El día había amanecido claro, con una brisa suave que se deslizaba acariciando cada grieta y cada saliente de aquel acantilado. La naturaleza había ido modelando la roca. Las grandes olas en los días de tormenta trabajaban como las manos de un escultor, picando la piedra aquí y allá, dando formas, creando. Los fuertes vientos trasladaban los trozos de piedra y las arenas de un lado a otro. La roca siempre está viva, siempre cambiante.
En cada hendidura se proyectaba la vida. Los nidos de varias especies de aves se cobijaban en las aberturas del arrecife. Las parejas de progenitores se alternaban en el cuidado de los huevos moteados a la espera del gran día. Así sucede año trás año.
Llegaron los meses de la eclosión y el despeñadero se llenó de pequeños polluelos con plumón de motitas y ojos curiosos. Los padres tendrían que alimentarlos y cuidarlos durante unos meses, hasta que sus plumas les permitieran despegarse de la roca y salir a conocer el mundo.

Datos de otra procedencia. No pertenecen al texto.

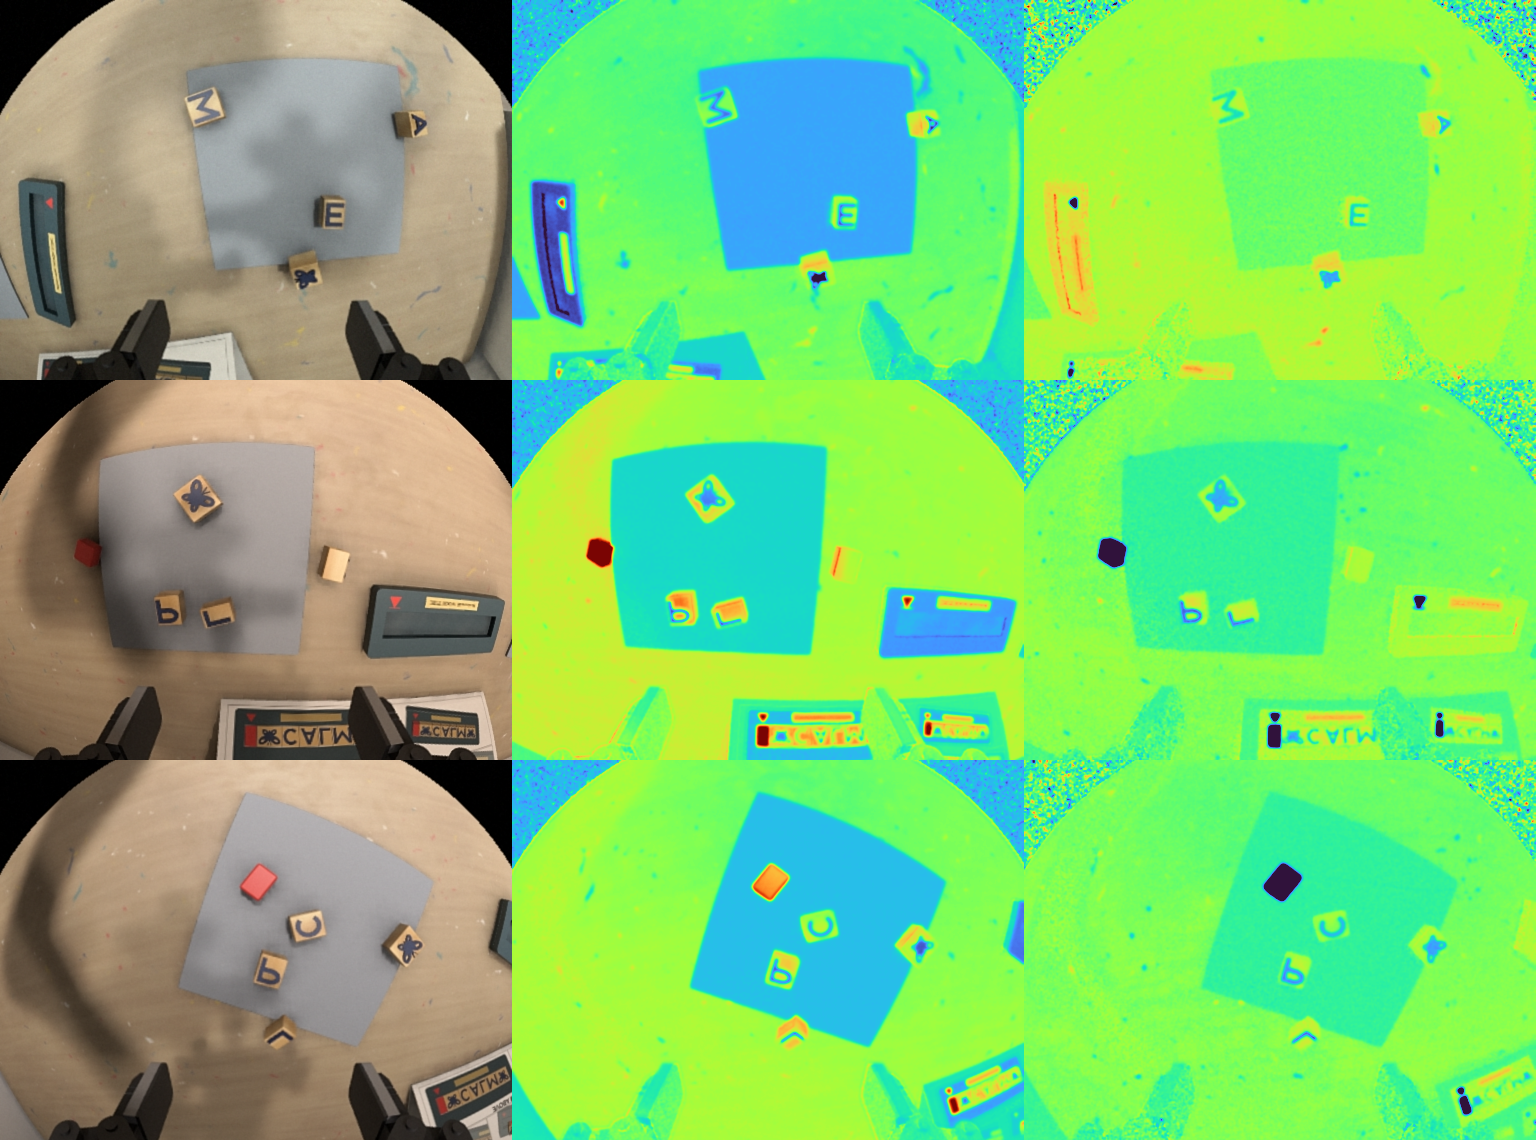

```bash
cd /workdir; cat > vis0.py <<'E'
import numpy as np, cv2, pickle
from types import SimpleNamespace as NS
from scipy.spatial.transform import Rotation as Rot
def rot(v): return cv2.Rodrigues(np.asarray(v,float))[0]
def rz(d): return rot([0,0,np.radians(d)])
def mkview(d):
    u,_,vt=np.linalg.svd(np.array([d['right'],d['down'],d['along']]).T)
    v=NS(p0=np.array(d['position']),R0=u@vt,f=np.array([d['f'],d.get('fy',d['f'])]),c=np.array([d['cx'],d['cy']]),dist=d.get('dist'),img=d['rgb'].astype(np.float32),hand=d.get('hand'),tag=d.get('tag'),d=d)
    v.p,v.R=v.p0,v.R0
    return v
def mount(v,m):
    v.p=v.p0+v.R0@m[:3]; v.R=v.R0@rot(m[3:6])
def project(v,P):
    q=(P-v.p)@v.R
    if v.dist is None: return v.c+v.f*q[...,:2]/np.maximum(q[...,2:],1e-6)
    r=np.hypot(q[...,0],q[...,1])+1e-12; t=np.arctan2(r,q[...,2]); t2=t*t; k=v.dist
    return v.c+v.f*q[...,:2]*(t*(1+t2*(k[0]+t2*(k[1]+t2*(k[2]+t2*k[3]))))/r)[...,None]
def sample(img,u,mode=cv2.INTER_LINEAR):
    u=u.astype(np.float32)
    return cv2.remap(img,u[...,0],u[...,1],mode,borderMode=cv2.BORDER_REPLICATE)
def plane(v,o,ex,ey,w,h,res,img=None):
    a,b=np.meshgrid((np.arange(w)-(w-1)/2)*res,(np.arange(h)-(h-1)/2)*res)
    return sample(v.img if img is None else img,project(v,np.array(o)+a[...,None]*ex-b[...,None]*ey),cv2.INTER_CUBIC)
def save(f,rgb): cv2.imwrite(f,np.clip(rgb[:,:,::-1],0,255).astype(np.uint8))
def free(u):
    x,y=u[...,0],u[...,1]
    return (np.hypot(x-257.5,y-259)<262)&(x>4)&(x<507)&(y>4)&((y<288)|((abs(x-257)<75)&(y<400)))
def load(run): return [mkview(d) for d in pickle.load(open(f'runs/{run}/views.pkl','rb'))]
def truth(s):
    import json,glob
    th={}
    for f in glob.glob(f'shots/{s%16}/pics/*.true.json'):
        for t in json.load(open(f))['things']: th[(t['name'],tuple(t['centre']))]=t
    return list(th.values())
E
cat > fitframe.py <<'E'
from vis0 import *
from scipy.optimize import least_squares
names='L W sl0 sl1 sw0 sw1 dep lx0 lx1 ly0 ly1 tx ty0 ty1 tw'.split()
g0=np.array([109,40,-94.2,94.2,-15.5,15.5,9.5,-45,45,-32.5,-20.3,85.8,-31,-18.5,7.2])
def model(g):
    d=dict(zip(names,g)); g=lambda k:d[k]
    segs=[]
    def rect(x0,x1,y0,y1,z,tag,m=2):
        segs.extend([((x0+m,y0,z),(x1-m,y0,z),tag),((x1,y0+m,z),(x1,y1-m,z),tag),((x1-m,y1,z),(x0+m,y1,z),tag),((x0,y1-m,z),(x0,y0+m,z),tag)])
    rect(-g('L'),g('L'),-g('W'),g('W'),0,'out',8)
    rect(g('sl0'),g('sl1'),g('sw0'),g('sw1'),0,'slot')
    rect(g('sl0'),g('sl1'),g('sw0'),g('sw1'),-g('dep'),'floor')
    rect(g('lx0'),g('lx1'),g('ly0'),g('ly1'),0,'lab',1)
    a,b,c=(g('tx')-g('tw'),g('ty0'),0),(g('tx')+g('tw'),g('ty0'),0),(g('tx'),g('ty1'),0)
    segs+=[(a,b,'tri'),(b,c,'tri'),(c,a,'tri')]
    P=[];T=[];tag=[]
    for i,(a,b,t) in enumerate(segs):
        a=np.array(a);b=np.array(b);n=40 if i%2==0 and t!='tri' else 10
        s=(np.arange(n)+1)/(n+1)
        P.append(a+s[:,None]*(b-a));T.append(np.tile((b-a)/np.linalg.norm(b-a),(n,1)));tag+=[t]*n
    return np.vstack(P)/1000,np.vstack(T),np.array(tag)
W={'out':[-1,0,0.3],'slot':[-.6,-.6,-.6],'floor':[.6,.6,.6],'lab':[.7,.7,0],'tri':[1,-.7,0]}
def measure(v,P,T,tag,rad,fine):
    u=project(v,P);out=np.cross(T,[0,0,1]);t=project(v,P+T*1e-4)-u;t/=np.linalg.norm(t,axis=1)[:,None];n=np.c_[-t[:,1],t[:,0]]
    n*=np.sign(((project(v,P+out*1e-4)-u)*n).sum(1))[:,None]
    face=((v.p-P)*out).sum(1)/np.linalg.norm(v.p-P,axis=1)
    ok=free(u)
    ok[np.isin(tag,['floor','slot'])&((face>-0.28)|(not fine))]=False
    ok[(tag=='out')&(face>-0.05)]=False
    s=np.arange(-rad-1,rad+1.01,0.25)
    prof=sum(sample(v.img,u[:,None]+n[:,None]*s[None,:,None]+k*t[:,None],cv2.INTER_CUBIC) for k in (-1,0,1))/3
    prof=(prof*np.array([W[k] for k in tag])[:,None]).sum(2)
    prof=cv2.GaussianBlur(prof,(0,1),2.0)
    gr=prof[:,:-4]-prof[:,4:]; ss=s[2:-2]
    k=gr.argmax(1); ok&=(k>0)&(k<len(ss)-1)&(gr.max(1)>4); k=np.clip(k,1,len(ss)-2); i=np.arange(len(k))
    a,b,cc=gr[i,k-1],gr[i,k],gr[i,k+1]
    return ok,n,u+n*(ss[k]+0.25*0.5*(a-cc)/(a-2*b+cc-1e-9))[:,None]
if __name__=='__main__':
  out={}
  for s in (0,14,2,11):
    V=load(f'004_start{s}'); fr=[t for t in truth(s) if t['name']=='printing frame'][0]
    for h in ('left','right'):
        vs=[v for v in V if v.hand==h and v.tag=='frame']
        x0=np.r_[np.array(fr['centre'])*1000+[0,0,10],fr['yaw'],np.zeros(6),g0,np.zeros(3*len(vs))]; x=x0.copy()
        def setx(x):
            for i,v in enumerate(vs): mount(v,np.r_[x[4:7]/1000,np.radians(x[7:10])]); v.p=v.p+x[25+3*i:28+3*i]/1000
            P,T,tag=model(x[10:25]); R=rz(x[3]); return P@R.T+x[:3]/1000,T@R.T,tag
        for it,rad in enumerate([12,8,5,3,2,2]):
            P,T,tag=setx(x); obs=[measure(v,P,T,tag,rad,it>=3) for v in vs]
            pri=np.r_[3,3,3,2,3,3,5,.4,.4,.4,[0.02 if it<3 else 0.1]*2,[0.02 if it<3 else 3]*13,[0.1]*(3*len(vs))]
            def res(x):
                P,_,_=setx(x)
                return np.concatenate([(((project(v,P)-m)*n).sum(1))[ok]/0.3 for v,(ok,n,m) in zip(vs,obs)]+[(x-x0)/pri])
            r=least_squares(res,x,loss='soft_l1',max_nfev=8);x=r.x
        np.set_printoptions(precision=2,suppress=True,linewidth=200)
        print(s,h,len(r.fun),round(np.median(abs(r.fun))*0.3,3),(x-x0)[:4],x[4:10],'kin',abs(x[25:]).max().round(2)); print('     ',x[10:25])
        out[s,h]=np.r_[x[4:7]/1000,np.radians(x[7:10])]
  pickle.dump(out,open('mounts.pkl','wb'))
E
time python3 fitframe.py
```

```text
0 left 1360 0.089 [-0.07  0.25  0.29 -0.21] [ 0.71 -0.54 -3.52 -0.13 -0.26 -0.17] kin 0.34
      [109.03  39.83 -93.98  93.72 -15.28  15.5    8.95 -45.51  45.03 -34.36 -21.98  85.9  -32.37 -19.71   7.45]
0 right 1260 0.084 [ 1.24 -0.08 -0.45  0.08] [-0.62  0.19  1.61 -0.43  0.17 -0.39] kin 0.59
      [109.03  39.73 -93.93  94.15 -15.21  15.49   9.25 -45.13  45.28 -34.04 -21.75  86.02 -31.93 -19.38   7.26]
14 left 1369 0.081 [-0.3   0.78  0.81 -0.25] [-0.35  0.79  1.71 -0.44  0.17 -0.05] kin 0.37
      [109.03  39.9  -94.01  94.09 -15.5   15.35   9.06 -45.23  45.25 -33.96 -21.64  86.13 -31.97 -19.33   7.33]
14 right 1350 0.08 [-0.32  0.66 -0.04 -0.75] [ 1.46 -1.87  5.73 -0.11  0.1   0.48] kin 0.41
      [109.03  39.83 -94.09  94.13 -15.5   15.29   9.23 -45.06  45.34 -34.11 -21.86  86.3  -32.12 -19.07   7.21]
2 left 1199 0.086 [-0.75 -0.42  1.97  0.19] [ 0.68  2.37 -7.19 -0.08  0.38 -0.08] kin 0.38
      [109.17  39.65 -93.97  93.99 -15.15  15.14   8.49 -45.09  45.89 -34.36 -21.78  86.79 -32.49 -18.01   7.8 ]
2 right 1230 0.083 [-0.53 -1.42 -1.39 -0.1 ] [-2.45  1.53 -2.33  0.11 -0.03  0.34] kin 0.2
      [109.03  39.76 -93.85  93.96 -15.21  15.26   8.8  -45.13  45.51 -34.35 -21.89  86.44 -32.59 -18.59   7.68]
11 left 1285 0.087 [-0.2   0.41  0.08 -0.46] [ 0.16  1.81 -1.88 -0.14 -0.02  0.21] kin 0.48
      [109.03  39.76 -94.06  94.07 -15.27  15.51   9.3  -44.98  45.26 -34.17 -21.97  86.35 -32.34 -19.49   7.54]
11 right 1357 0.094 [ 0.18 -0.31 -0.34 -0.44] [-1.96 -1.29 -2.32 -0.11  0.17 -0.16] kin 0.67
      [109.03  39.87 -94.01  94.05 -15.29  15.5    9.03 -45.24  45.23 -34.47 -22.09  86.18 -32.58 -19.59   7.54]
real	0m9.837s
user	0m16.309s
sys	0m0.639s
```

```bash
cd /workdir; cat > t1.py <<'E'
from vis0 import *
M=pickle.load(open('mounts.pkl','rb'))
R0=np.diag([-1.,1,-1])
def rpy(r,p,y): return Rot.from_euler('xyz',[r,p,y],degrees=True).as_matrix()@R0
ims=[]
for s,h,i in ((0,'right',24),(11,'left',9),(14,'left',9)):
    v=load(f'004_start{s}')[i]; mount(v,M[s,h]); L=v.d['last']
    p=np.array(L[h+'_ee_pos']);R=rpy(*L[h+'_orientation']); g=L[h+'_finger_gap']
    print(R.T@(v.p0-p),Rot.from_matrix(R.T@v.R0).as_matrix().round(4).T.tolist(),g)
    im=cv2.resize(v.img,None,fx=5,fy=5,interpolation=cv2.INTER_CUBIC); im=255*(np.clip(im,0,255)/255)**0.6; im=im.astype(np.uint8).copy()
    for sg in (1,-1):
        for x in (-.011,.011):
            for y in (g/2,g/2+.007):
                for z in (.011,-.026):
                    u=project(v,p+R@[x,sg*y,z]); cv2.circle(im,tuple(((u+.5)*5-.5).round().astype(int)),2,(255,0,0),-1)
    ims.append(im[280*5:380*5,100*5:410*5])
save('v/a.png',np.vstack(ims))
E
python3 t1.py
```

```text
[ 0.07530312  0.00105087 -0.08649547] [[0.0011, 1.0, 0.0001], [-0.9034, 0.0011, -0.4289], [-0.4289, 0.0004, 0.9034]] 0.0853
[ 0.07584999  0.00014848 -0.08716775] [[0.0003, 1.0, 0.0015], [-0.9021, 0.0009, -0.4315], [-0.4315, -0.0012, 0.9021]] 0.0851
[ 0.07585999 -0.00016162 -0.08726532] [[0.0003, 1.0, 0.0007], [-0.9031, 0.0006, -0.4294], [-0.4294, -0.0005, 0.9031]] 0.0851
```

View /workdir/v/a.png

Durante este tiempo de espera, uno de los pollitos asomada al exterior a través de una rendija, veía cada noche una intermitente luz que iluminaba el mar. Se entretenía calculando el tiempo que transcurría entre cada destello, ilusionada con descubrir en el horizonte algo desconocido y maravilloso. Su imaginación se desbordaba. Se veía transportada por el rayo luminoso hasta más allá de las aguas. Hacia lo desconocido.
¡Qué agradecida estaba a aquellos destellos que la sacaban del aburrimiento de su encierro! Apenas podía moverse unos metros alrededor del nido y siempre bajo la supervisión de uno de sus padres. Toda vigilancia era poca para sacar adelante a la prole. Les rodeaban muchos enemigos.
Así transcurrieron las casi seis semanas que necesitaron sus plumas para estar dispuestas a emprender el vuelo.
La pequeña curiosa pasó muchas horas intentando aprender a volar y cada vez se alejaba un poco más de los picos desde los que se lanzaba al aire.
Su deseo era estar preparada para que al llegar la noche pudiera escapar y acercarse a la luz. ¿De dónde vendría?. Su pensamiento era colocarse en el centro de una de las ráfagas y volar a la velocidad de la luz. Sería el polluelo de gaviota más veloz de la historia.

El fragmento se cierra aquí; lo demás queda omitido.